Fifth, attention should be paid to the impact of racial differences on the generalizability of research findings. While this study utilizes data from the Korean population, it is important to note that obesity phenotypes in Asian populations (such as high body fat percentage at low BMI and preferential visceral fat accumulation) differ from those in Western populations. Asian populations tend to have higher body fat percentages at lower BMI and are more prone to visceral adiposity[57,58]. WC cutoffs for defining central obesity in Asians are generally lower than those used in Western populations[59]. Moreover, the prevalence and impact of sarcopenia, dietary patterns, and genetic factors exhibit significant variation across ethnic groups and sexes[60-62]. The Global Burden of Disease Study highlights significant regional heterogeneity in CKD burden and risk factor profiles[63]. A recent study comparing cohorts from South Korea and the United States revealed significant racial differences in the progression of CKD and the risk of mortality[64]. Therefore, findings from a single ethnic group may not be directly generalizable to other populations. Multi-ethnic, multi-center cohort studies are urgently needed to validate whether the risk patterns observed in Koreans remain applicable in other populations, including Caucasians, African Americans, Hispanics, and South Asians. Such efforts will enhance the global applicability of risk stratification models and provide a reference basis for prevention strategies in regions with different income levels.

CONCLUSION

The study by Bae et al[1] significantly advances our understanding of the combined effects of glycemic status and adiposity on cardiovascular risk in CKD. By revealing distinct risk patterns across glycemic strata, it challenges the simplistic view that obesity uniformly increases risk and underscores the importance of personalized risk assessment.
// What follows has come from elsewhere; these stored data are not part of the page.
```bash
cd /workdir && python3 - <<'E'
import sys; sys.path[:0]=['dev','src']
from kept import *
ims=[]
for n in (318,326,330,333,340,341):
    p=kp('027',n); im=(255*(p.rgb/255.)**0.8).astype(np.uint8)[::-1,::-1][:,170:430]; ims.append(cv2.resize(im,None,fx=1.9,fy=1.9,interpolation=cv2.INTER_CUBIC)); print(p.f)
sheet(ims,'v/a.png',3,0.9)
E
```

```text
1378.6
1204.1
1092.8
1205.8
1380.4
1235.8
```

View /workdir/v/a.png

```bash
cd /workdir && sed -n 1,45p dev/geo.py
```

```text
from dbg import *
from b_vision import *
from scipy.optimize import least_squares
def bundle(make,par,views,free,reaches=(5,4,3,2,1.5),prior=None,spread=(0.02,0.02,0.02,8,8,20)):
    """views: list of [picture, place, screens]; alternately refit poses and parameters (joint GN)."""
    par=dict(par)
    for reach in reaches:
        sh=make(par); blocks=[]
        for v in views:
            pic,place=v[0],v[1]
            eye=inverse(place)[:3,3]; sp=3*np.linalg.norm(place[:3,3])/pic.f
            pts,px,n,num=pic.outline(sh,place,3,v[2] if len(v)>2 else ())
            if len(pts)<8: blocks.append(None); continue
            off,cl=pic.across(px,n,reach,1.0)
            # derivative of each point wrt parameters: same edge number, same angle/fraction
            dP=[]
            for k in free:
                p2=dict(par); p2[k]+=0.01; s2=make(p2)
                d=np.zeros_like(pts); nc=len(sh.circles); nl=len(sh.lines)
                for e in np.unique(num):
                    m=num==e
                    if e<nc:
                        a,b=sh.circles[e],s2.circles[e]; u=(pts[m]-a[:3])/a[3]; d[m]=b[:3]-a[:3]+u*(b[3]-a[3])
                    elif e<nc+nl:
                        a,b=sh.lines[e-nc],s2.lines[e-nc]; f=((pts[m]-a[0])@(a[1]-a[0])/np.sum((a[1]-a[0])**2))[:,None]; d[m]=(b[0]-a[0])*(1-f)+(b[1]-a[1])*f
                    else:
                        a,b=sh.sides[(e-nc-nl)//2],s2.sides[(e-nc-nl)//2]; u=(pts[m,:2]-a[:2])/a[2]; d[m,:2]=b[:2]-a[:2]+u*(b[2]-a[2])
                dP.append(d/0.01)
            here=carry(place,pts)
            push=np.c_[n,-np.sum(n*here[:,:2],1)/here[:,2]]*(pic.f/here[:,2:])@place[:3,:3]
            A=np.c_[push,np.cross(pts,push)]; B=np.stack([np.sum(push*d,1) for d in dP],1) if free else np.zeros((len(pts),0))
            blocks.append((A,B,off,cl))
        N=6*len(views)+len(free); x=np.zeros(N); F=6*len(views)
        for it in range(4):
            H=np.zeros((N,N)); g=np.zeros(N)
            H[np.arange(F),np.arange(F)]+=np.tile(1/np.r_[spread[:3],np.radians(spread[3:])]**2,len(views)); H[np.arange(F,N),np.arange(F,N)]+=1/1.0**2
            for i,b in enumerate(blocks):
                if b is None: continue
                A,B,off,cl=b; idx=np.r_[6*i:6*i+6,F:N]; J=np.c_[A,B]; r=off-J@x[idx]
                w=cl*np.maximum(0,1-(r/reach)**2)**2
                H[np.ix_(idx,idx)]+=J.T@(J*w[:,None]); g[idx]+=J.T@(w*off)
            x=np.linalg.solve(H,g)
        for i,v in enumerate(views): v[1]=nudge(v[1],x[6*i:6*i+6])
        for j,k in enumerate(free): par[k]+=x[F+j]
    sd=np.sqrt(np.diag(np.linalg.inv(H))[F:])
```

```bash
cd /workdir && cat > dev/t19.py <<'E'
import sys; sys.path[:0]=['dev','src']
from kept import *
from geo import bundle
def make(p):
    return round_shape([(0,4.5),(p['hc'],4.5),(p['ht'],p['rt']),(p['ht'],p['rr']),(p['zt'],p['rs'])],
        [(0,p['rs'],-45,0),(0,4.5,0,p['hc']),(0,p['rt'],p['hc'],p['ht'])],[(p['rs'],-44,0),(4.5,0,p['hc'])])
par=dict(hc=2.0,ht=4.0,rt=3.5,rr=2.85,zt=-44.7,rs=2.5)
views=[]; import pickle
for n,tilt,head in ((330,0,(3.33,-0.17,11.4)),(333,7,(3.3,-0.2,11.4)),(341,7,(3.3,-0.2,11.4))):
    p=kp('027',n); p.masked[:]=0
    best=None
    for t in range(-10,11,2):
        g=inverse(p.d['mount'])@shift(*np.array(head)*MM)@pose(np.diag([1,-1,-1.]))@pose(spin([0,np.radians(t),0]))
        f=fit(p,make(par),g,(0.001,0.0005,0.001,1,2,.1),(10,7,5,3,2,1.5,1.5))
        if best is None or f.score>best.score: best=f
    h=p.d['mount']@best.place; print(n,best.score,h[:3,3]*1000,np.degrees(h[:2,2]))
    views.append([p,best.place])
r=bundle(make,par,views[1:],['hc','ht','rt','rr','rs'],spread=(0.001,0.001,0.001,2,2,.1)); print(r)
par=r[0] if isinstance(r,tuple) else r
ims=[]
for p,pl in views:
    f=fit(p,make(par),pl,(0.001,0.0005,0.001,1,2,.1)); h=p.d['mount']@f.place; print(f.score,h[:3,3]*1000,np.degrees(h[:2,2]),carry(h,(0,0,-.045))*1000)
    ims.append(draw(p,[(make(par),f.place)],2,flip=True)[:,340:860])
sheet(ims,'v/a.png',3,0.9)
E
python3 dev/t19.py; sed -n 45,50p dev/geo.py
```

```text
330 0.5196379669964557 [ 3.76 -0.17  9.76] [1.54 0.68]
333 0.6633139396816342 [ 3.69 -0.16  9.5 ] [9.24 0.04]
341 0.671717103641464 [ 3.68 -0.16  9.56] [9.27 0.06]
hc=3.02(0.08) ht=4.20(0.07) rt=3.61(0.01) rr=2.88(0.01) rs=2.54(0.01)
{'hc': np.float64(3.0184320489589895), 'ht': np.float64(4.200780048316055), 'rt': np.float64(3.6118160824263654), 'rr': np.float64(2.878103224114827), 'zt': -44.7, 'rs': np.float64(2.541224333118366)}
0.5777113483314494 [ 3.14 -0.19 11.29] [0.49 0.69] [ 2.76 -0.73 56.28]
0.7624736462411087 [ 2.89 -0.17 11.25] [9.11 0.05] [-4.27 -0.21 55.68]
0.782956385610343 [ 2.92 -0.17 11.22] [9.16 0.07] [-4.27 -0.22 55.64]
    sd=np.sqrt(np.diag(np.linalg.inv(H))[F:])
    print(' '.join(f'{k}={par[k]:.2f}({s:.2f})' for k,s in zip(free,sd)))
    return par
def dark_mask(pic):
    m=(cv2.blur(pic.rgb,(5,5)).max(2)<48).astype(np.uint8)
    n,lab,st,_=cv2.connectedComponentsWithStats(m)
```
However, as noted above, several critical gaps persist, including the need for more precise body composition measures, CKD stage-specific analyses, integration of glycemic control indicators, translation into targeted interventions leveraging novel cardiorenal agents, and validation across diverse populations. We commend the authors for their innovative work and contend that addressing these gaps will advance the field. Ultimately, a more nuanced approach to cardiovascular risk assessment in CKD - one that incorporates body composition, metabolic control, and individual patient characteristics - will enable clinicians to move beyond uniform strategies and provide truly personalized care. We look forward to future research that builds upon these findings and accelerates their translation into clinical practice.